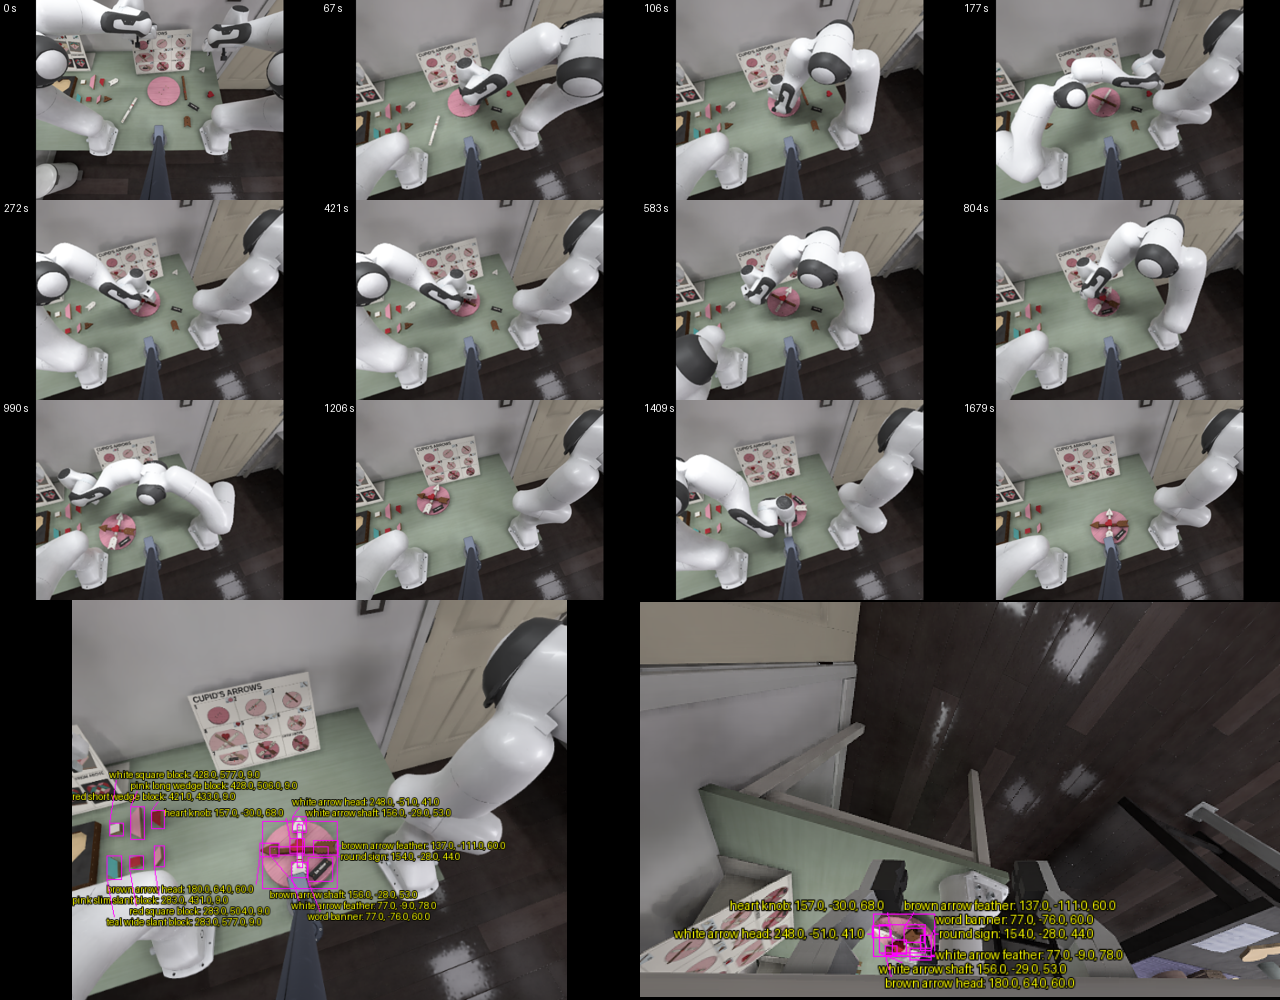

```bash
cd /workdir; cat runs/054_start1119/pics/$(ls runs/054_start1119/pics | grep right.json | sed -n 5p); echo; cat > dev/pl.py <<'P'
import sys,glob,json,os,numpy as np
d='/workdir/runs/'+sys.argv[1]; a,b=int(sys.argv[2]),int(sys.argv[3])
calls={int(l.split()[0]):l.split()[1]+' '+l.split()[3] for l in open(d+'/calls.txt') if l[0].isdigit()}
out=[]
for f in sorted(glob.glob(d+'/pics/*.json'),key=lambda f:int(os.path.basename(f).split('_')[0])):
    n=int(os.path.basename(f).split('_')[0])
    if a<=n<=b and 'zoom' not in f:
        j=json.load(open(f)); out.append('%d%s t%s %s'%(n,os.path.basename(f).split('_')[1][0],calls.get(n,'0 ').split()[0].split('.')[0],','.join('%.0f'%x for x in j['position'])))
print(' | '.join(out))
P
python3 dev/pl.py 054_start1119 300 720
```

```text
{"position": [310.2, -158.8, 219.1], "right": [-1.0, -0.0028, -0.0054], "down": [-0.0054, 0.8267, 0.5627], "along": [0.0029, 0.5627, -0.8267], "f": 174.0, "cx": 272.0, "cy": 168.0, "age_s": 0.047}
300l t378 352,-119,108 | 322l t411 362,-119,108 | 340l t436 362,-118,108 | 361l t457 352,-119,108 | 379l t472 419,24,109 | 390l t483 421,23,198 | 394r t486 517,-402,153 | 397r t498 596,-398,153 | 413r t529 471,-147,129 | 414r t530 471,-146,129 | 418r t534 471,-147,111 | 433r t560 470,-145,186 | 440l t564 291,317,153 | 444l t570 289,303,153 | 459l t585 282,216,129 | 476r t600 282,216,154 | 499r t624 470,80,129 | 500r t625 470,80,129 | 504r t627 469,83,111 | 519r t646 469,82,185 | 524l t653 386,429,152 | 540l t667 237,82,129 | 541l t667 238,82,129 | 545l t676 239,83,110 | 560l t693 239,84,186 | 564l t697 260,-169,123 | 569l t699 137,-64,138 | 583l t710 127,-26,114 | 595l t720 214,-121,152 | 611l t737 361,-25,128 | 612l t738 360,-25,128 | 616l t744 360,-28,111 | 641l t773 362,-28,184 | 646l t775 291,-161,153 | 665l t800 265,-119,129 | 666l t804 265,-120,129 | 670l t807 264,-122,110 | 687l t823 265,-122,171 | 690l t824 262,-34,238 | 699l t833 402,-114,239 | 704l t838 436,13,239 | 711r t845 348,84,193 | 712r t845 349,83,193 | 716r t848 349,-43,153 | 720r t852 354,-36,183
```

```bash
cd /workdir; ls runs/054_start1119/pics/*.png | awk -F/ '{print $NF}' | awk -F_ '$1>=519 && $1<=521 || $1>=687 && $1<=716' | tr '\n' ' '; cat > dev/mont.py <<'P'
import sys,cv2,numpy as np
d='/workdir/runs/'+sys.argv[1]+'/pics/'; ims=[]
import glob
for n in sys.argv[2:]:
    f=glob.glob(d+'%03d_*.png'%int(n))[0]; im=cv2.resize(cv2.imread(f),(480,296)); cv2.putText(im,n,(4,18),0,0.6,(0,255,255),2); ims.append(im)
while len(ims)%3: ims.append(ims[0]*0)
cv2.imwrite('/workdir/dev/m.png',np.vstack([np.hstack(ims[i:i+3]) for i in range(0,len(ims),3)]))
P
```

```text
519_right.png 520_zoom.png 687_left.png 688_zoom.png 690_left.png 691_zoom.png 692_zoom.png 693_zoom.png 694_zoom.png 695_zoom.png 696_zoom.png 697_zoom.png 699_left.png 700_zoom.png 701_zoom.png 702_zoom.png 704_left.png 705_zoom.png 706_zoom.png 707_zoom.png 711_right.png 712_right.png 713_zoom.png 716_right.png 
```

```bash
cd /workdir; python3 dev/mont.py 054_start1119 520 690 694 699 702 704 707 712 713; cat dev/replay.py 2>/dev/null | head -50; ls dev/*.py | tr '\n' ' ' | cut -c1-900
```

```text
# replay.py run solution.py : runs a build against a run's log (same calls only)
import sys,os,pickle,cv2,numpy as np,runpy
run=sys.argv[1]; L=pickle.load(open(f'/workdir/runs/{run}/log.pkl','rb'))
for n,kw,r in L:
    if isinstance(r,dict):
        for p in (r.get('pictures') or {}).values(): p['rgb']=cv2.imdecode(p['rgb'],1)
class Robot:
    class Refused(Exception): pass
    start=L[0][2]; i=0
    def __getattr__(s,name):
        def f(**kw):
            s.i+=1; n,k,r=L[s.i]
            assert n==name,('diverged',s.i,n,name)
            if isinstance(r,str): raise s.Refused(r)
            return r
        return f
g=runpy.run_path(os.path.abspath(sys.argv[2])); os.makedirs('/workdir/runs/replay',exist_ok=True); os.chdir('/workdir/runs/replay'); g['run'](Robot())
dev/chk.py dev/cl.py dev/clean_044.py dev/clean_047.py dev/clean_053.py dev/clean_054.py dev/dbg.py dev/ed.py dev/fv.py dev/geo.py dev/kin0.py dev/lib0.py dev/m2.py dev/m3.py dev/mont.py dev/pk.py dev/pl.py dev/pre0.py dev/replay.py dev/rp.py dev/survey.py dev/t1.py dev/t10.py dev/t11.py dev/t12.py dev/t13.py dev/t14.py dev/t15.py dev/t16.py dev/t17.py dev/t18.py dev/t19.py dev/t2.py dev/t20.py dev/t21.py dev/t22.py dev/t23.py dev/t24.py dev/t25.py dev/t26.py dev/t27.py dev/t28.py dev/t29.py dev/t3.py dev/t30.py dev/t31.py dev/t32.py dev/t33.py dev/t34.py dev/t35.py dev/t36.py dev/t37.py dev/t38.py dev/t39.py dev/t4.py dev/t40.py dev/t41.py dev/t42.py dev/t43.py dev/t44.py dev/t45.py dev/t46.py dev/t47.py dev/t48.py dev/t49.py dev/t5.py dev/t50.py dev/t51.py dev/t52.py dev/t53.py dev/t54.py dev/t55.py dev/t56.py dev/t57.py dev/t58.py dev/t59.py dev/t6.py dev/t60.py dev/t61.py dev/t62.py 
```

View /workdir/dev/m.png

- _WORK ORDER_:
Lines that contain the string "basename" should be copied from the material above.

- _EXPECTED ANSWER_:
for f in sorted(glob.glob(d+'/pics/*.json'),key=lambda f:int(os.path.basename(f).split('_')[0])):
    n=int(os.path.basename(f).split('_')[0])
        j=json.load(open(f)); out.append('%d%s t%s %s'%(n,os.path.basename(f).split('_')[1][0],calls.get(n,'0 ').split()[0].split('.')[0],','.join('%.0f'%x for x in j['position'])))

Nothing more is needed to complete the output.